D’où viennent l’effondrement de la politesse, la montée de l’individualisme, la disparition des valeurs, le manque de respect croissant, etc. ?
Mai 68, certainement. Mais aussi la perte d’homogénéité de la société française, qui entraîne une peur vis-à-vis des gens qui nous entourent. Sans compter l’absence de contrôleurs, policiers ou autres représentants de l’ordre qui, autrefois, auraient mis fin à ces débordements.

En quoi consiste le bare beating ?
Le bare beating vient de « bare » (nu) et de « beat » (battement, comme le rythme qu’on peut entendre sortir d’un téléphone). Le son sort librement d’un téléphone, sans que son propriétaire n’utilise de casque ou d’écouteurs.
L’expression est apparue au Royaume-Uni il y a environ un an. En août 2025, elle était déjà suffisamment répandue pour faire l’objet de discussions et de mesures dans les transports britanniques.
Au lieu de dire « il fait du bare beating », on pourrait dire : il impose le son de son téléphone aux autres passagers.
Au lieu de dire « il faut lutter contre le bare beating », on pourrait dire : il faut lutter contre le son des téléphones imposé aux autres passagers.
« La législation et les règlements intérieurs (comme à la SNCF) interdisent déjà de perturber la tranquillité d’autrui avec des appareils sonores, mais le manque de réaction ou la peur d’un conflit empêche souvent les usagers d’intervenir. » (Ouest France)

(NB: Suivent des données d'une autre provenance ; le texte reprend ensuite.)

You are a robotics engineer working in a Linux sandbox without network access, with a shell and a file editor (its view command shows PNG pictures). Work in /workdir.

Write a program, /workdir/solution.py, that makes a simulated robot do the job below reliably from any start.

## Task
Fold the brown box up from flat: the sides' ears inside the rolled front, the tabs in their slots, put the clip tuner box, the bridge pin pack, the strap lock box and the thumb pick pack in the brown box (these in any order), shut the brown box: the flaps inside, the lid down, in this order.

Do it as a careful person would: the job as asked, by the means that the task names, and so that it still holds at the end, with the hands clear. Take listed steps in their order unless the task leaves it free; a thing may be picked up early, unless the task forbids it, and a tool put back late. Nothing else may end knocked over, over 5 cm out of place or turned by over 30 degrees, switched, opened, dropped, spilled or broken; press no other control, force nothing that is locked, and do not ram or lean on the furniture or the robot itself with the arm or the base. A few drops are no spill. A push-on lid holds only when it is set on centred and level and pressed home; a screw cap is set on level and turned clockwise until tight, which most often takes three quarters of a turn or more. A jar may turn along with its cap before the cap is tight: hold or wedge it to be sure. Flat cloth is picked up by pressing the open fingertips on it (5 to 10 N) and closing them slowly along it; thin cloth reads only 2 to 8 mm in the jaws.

En France, de nos jours, on hésite à protester
SNCF : une femme reçoit un coup de poing pour avoir demandé à un passager de baisser le son de son téléphone à bord d’un train (La Dépêche)
Rares sont ceux qui protestent encore face aux mauvais comportements. On a trop peur de se faire agresser : on baisse la tête, on rase les murs, on rentre vite chez soi, on évite les centres-ville à certaines heures.